LUMBERTON — For Chadd Scott, giving up was never an option.
Whether he was on the football field or fighting cancer, Scott served as an inspiration to those around him.
On Friday night, the former Lumberton High School football player died after a year-long battle with cancer. He was 17 years old.
After his younger brother passed away, Corey Scott found a note on Chadd’s phone that was created May 19: “I may lose my fight, but I won’t lose my faith.”
“That note was true,” Corey said. “(Chadd) never did give up fighting. I hope he’s remembered for having a lot of life because he never let up.”
On May 26, 2014, less than a week before his birthday, Chadd was diagnosed with a rare desmoplastic cancer in his stomach. The aggressive disease left him with a tumor the size of a cantaloupe and eventually spread to other organs.
Through it all, he kept fighting, making it to his 17th birthday on May 31.
“When he found out he had it he never shed a tear and he never complained,” said Larry Scott, Chadd’s father. “He gave his heart to the Lord in the (intensive care unit) and kept that faith until the end. He got to celebrate one last time.”
As the news of his passing spread through the county, Facebook was flooded with posts ending with the hashtag #Forever99, a nod to the number Chadd wore as a lineman during his two seasons with the Pirates’ JV football team.
“When he lined up against you, you better have been ready to get hit,” said Josh Strickland, Chadd’s cousin and former teammate. “He always had that fight in him and he never stopped.”
Jamie Bell, Chadd’s JV coach, recalls that no-quit attitude during practices and when visiting Chadd at Duke University Hospital in Durham.
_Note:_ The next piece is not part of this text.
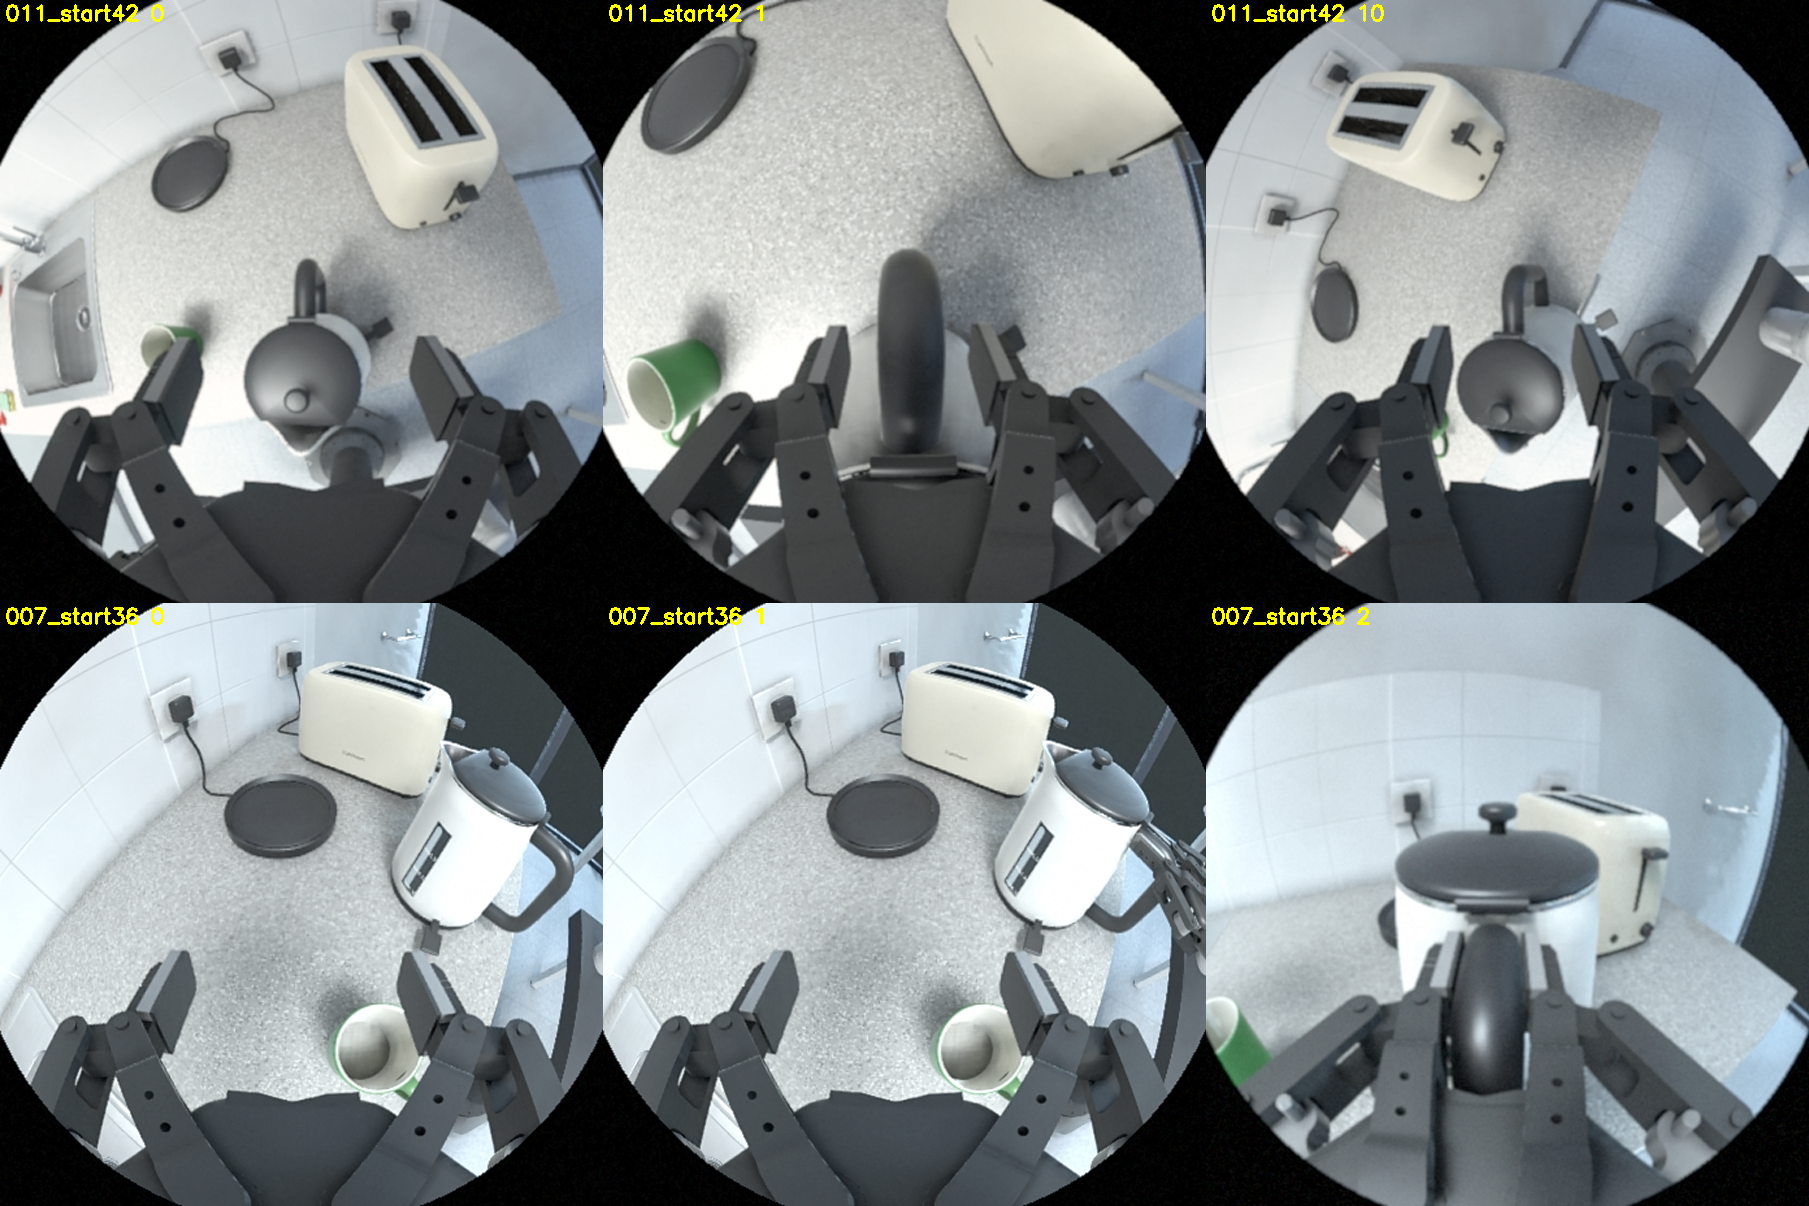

“He never gave up on anything,” Bell said. “When we did sprints in practice I never saw him give up, even though he wasn’t the fastest. Everyone rallied behind him. And when doctors told him the odds were against him, he never changed his attitude.”
As Lumberton’s current varsity football coach, Mike Setzer said Chadd will continue to provide inspiration for the Pirates.
“He had such a strong will. And the kids always talk about his resiliency,” said Setzer, whose team plans on wearing its Maroon jerseys during Chadd’s memorial service tonight. “He was truly an angel on earth.”
While he loved football, Chadd wasn’t limited to life between the sidelines. He was an avid hunter and fisherman, served as a junior member of Lumberton Rescue and EMS and was a member of the Lumbee Tribe First Nation Drum Group.
“It wasn’t just about football with him,” said Mike Brill, Lumberton’s former football coach and a friend of the Scott family. “He stayed connected with everything in town and was always involved in the community.”
Since Chadd’s death, the family has been flooded with stories of inspiration via text message, calls and social media, with some of them coming from as far away as Canada and Russia.
Larry said he had no idea Chadd had such an impact on so many lives.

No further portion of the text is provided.